- Directed by: John W. Brunius
- Written by: Per Stille
- Based on: Half an Hour by J. M. Barrie
- Starring: Ivan Hedqvist Pauline Brunius Olof Sandborg
- Production company: Les Studios Paramount
- Distributed by: Film AB Paramount
- Release date: 4 November 1930;
- Running time: 65 minutes
- Countries: Sweden United States
- Language: Swedish

= The Doctor's Secret (1930 film) =

1930 film

The Doctor's Secret (Swedish: Doktorns hemlighet) is a 1930 drama film directed by John W. Brunius and starring Ivan Hedqvist, Olof Sandborg and John's spouse Pauline Brunius. It was produced and distributed by the Swedish subsidiary of Paramount Pictures at the company's Joinville Studios.

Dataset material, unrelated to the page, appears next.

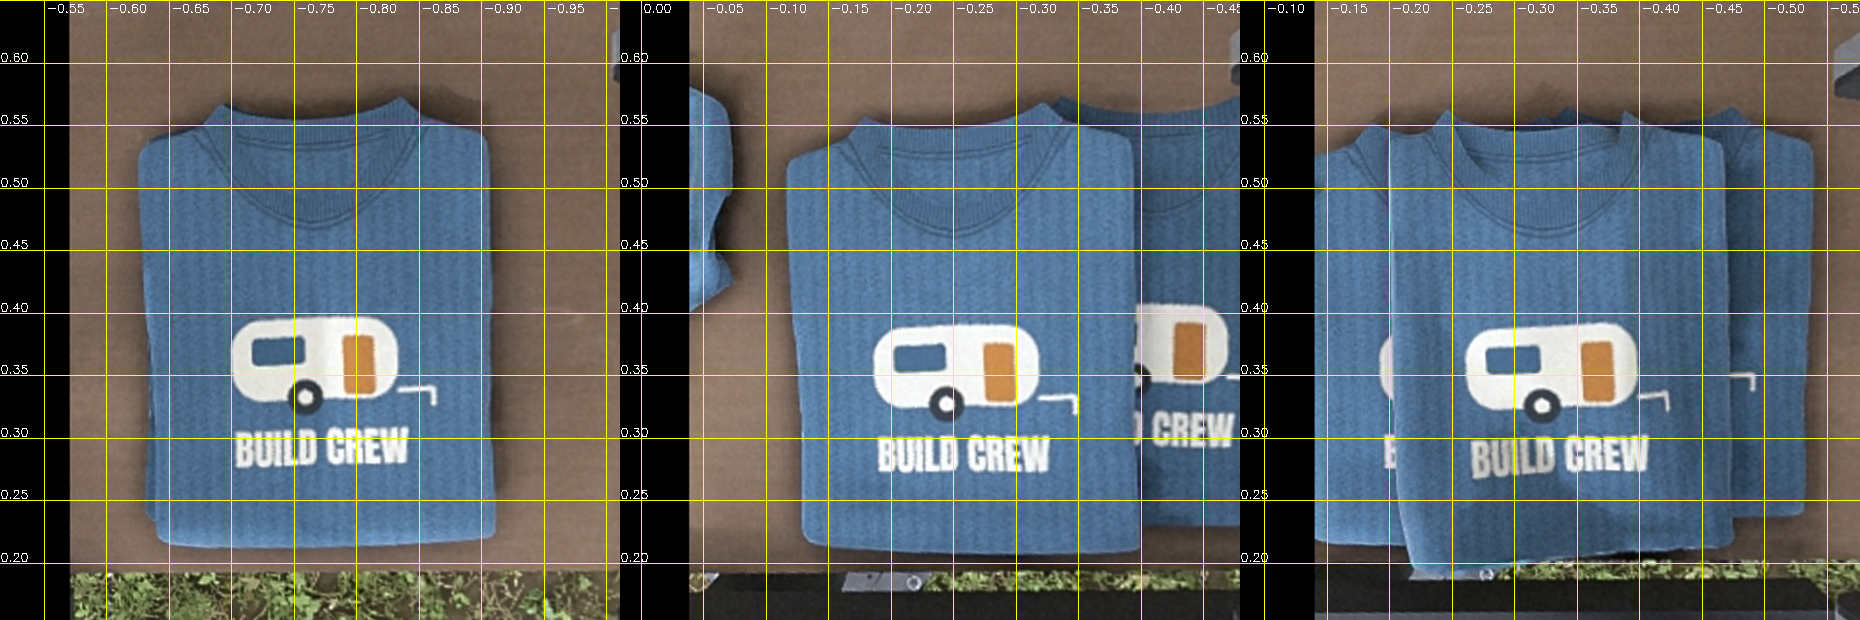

It was one of a large number of multiple-language versions shot at Joinville during the early years of the sound era. It is a Swedish-language remake of the Hollywood film The Doctor's Secret, based on the play Half an Hour by J.M. Barrie. It is now considered to be a lost film.

==Synopsis==
Lillian Gardner is unhappily married to a wealthy businessman. She meets another man and falls in love, planning to elope with him, but he is killed in a car accident.

==Cast==
- Ivan Hedqvist as 	Doctor Bolton
- Pauline Brunius as	Lady Lillian Gardner
- Olof Sandborg as 	Richard Gardner
- Hugo Björne as 	Hugo Paton
- Erik Berglund as Mr. Redding
- Märta Ekström as Mrs. Redding
- Anne-Marie Brunius as Annie
- Ragna Broo-Juter as 	Mary

== Bibliography ==
- Goble, Alan. The Complete Index to Literary Sources in Film. Walter de Gruyter, 1999.
- Sadoul, Georges. Dictionary of Film Makers. University of California Press, 1972.